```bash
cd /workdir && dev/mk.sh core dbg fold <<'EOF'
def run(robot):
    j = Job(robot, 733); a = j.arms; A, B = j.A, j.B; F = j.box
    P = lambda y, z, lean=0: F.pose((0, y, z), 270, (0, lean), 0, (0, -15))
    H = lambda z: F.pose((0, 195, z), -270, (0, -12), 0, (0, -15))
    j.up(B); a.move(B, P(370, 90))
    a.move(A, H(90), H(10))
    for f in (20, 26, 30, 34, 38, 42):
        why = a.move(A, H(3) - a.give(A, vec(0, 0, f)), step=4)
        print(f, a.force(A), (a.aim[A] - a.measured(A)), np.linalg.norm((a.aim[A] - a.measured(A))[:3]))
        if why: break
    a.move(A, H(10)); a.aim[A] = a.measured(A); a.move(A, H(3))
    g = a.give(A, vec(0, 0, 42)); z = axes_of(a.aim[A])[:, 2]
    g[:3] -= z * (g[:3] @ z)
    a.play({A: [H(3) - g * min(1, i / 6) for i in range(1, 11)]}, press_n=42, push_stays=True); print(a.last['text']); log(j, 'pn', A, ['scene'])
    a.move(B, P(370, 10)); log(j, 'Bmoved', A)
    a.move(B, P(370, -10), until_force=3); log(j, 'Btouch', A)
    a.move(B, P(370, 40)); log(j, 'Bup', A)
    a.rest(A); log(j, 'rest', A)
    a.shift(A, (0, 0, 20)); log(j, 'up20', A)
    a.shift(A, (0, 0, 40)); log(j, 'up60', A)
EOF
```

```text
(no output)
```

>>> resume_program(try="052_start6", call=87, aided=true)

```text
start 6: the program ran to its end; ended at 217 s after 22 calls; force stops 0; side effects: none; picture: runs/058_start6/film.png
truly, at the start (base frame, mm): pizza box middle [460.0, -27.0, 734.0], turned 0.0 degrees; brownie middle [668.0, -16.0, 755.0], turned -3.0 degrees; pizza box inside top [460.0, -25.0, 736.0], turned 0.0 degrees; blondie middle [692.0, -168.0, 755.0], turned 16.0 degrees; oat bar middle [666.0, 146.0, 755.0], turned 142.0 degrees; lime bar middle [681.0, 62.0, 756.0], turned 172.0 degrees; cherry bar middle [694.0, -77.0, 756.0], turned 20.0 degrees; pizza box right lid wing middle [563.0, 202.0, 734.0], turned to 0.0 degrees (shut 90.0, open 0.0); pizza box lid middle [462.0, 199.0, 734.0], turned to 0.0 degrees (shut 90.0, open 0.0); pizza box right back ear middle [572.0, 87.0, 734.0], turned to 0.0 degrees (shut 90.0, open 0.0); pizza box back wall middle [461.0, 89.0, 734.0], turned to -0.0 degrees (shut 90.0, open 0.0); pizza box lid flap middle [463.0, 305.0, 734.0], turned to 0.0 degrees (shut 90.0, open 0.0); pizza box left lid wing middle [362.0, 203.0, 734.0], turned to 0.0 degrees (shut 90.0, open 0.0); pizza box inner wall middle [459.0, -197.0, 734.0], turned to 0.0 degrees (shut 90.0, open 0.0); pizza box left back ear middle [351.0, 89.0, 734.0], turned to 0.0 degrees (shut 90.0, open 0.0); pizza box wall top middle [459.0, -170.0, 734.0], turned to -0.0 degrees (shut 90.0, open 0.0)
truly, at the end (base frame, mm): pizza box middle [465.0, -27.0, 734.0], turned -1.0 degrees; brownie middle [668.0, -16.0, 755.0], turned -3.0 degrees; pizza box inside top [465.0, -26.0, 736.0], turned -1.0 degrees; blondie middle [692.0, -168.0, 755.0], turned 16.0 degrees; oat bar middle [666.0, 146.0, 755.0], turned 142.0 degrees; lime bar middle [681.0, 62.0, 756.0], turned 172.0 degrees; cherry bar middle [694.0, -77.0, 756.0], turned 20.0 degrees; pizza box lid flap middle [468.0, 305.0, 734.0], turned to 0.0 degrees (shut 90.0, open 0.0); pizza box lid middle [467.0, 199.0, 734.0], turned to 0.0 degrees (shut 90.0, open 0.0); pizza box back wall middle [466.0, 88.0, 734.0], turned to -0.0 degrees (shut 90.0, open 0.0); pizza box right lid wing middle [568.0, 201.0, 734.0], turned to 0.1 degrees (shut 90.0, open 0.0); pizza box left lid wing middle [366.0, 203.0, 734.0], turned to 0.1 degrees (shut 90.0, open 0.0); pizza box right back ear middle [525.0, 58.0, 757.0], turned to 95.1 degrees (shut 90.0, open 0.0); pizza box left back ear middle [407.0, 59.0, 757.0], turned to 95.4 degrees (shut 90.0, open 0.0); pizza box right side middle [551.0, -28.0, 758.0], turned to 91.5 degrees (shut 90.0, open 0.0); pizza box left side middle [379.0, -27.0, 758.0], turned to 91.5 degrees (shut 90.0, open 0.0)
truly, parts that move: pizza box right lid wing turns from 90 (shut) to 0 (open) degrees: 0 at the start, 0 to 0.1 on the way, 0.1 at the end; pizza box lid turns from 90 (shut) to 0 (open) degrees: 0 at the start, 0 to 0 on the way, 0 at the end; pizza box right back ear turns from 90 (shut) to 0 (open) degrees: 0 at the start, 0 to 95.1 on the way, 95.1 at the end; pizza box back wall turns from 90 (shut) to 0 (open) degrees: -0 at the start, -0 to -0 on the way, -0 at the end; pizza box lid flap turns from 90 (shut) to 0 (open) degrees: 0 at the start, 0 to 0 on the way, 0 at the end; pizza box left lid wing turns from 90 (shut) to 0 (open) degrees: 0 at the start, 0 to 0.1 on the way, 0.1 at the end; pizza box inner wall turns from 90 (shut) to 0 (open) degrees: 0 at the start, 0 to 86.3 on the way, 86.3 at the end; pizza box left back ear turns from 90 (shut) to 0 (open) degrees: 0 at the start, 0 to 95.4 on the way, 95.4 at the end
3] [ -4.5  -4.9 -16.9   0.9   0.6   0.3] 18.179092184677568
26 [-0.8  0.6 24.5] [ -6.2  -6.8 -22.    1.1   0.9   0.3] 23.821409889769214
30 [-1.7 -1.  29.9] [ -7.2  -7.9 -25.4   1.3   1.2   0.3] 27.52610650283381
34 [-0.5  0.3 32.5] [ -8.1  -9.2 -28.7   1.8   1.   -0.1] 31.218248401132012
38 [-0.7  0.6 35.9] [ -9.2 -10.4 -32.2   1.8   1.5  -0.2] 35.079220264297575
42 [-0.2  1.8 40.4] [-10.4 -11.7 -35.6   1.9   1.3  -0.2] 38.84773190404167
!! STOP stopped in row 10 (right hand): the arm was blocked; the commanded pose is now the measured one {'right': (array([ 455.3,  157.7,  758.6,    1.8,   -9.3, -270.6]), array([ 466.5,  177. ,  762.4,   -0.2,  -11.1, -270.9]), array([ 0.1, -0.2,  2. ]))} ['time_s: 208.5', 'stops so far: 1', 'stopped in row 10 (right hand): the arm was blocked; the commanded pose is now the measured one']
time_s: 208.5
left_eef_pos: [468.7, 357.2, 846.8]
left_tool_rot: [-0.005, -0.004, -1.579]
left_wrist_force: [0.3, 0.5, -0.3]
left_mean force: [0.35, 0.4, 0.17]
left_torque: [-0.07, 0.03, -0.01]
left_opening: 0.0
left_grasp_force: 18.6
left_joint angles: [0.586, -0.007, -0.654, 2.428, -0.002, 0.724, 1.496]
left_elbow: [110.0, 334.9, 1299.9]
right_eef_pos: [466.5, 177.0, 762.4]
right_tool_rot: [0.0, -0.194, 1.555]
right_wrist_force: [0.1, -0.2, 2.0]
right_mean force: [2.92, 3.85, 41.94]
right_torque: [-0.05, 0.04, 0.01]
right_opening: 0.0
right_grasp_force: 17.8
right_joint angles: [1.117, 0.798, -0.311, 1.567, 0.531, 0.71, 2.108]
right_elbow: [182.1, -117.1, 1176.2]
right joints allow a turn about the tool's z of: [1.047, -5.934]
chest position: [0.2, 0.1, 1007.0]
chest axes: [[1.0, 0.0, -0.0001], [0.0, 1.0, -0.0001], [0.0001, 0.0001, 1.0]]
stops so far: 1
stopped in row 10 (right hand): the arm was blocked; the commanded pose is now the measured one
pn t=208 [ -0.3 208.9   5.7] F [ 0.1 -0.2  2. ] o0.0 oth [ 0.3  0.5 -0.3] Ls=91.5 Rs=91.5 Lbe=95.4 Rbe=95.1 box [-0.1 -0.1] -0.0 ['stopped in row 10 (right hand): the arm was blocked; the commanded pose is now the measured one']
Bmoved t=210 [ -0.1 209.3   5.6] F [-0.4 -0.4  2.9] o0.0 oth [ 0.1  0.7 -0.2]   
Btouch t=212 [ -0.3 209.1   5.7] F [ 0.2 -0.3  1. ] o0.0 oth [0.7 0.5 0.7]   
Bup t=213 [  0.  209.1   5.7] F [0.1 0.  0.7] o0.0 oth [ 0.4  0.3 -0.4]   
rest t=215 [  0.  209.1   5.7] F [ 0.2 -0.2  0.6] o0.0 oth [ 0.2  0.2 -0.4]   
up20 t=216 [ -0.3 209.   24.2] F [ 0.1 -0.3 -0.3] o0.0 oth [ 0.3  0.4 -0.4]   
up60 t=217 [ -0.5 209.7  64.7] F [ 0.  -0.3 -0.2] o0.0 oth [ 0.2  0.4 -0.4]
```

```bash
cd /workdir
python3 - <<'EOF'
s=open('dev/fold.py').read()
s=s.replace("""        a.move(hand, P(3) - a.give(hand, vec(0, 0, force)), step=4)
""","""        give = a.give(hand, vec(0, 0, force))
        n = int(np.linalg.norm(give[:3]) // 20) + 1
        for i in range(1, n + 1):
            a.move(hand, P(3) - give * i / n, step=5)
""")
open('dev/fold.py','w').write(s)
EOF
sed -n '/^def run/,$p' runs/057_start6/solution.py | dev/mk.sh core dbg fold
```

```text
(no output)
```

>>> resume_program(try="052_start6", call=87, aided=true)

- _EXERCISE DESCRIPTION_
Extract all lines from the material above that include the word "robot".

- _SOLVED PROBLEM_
def run(robot):
    j = Job(robot, 733); a = j.arms; A, B = j.A, j.B; F = j.box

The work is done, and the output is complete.